Cobalt(III) chloride
- Names: IUPAC name Cobalt(III) chloride

Identifiers
- CAS Number: 10241-04-0;
- 3D model (JSmol): Interactive image;
- ChemSpider: 59676;
- ECHA InfoCard: 100.030.509
- EC Number: 233-574-8;
- PubChem CID: 66297;
- CompTox Dashboard (EPA): DTXSID5065011 ;

Properties
- Chemical formula: CoCl_{3}
- Molar mass: 165.2913 g/mol (anhydrous)
- Melting point: Solid decomposes over −60°C
- Solubility: soluble in ethanol, diethyl ether
- Hazards: GHS labelling:
- Pictograms: GHS06: Toxic
- Signal word: Danger
- Hazard statements: H300, H330
- Precautionary statements: P260, P264, P270, P271, P284, P301+P310, P304+P340, P310, P320, P321, P330, P403+P233, P405, P501

= Cobalt(III) chloride =

Cobalt(III) chloride or cobaltic chloride is an unstable and elusive compound of cobalt and chlorine with the formula CoCl_{3}. In this compound, the cobalt atoms have a formal charge of +3.

The compound has been reported to exist in the gas phase at high temperatures, in equilibrium with cobalt(II) chloride and chlorine gas. It has also been found to be stable at very low temperatures, dispersed in a frozen argon matrix.

Some articles from the 1920s and 1930s claim the synthesis of bulk amounts of this compound in pure form; however, those results do not seem to have been reproduced, or have been attributed to other substances like the hexachlorocobaltate(III) anion CoCl_{6}^{3−}. Those earlier reports claim that it gives green solutions in anhydrous solvents such as ethanol and diethyl ether, and that it is stable only at very low temperatures (below −60 °C).

==Structure and properties==
The infrared spectrum of the compound in frozen argon indicates that the isolated CoCl_{3} molecule is planar with D_{3h} symmetry.

A scientific study of the stability of this and other metal trihalides at 50 °C was published by Nelsoon and Sharpe in 1956.
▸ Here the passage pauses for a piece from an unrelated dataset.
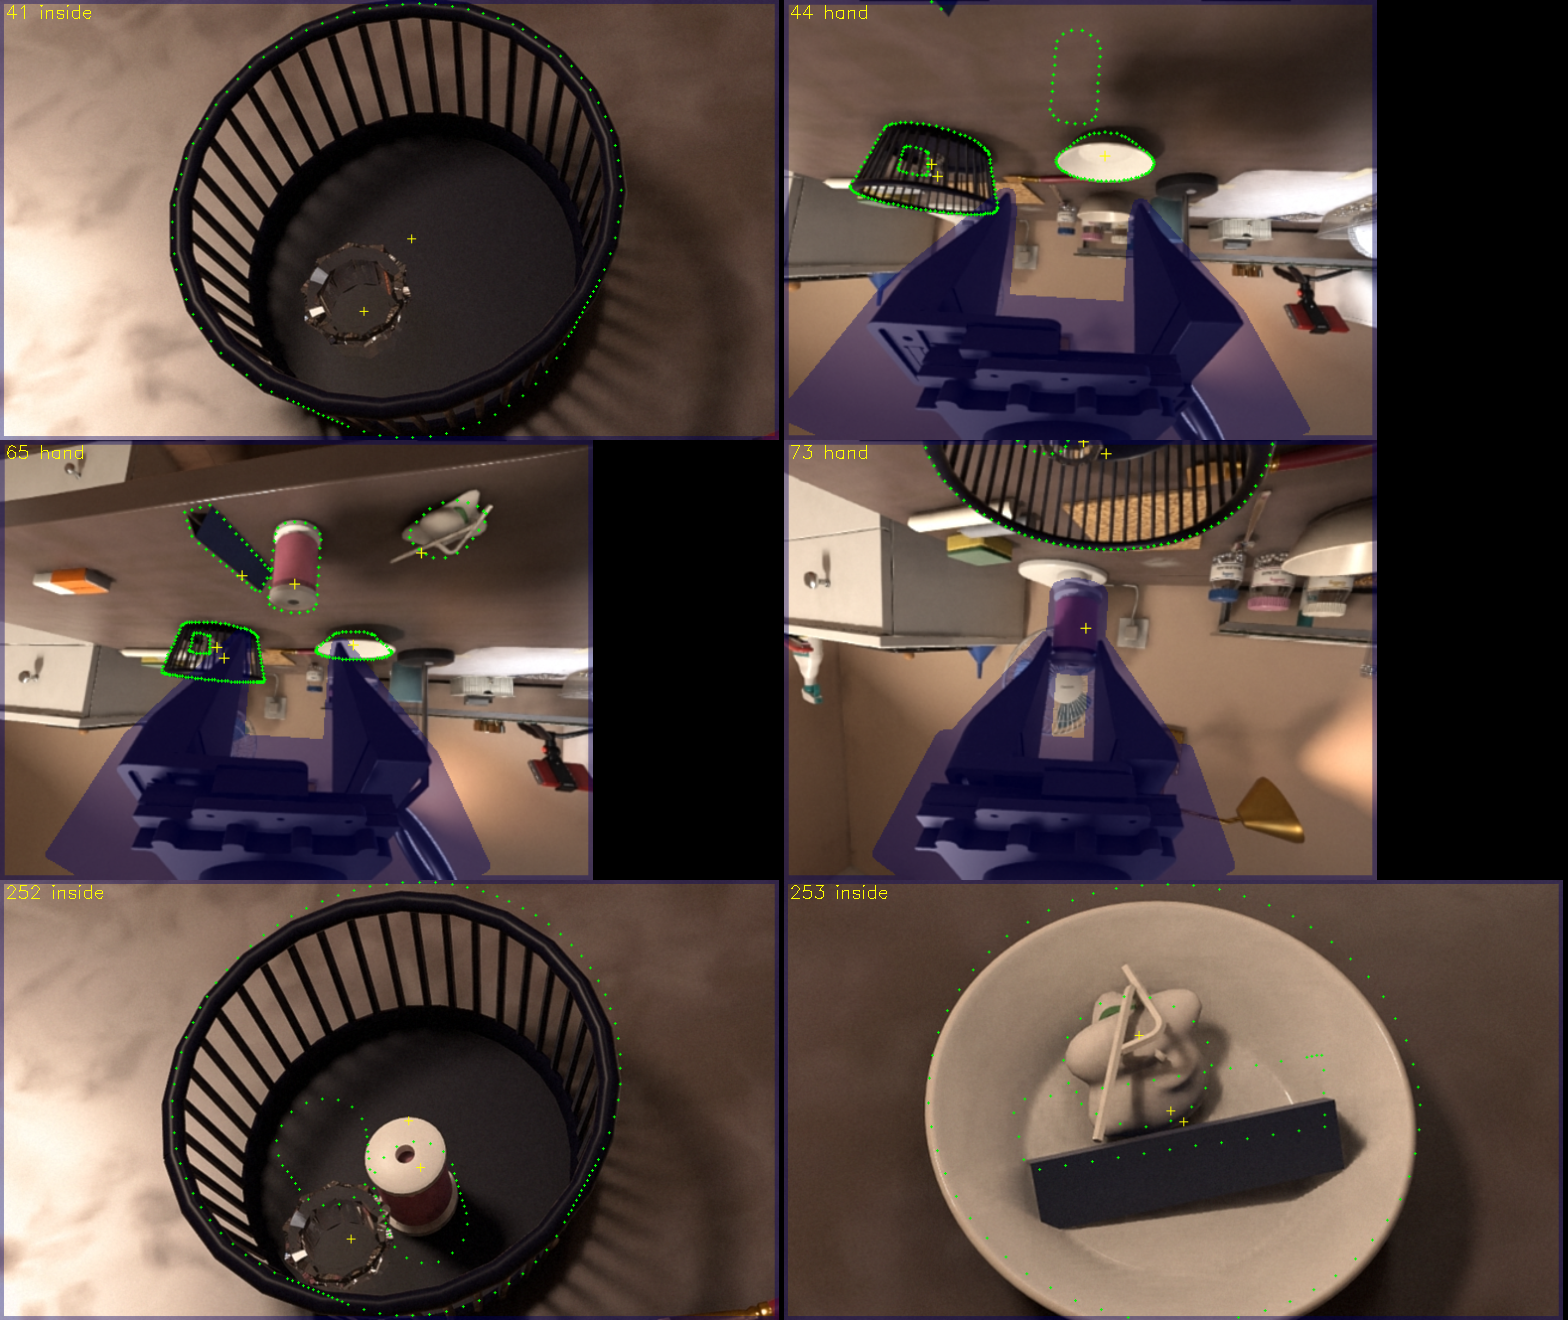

Aerodynamic properties for the gas phase have been determined by the Glushko Thermocenter of the Russian Academy of Sciences.

==Preparation==
Cobalt trichloride was detected in 1952 by Harald Schäfer and Kurt Krehl in the gas phase when cobalt(II) chloride CoCl_{2} is heated in an atmosphere of chlorine Cl_{2}. The trichloride is formed through the equilibrium
 2CoCl_{2} + Cl_{2} ↔ 2 CoCl_{3}
At 918 K (below the melting point of CoCl_{2}, 999 K), the trichloride was the predominant cobalt species in the vapor, with partial pressure of 0.72 mm Hg versus 0.62 for the dichloride. However, equilibrium shifts to the left at higher temperatures. At 1073 K, the partial pressures were 7.3 and 31.3 mm Hg, respectively.

Cobalt trichloride, in amounts sufficient to study spectroscopically, was obtained by Green and others in 1983, by sputtering cobalt electrodes with chlorine atoms and trapping the resulting molecules in frozen argon at 14 K.

A report from 1969 claims that treatment of solid cobalt(III) hydroxide CoOOH·H_{2}O with anhydrous ether saturated with HCl at −20 °C produces a green solution (stable at −78 °C) with the characteristic spectrum of CoCl_{3}.

In a 1932 report, the compound was claimed to arise in the electrolysis of cobalt(II) chloride in anhydrous ethanol.

==Related compounds==
The hexachlorocobaltate(III) anion CoCl_{6}^{3−} has been identified in preparations of cobalt(III) salts and hydrochloric acid HCl in glacial acetic acid.

In solutions of cobalt(III) salts with chloride ions, the anionic complexes (H_{2}O)_{5}Co(Cl)^{2+} and (H_{2}O)_{4}(OH)Co(Cl)^{+} are present.

Trichlorides of cobalt(III) complexed with various ligands, such as organic amines, can be quite stable. In particular, hexamminecobalt(III) chloride Co(NH_{3})_{6}Cl_{3} is the archetypal Werner complex and has uses in biological research. Another classical example is tris(ethylenediamine)cobalt(III) chloride Co(H_{2}N–C_{2}H_{4}–NH_{2})_{3}Cl_{3}.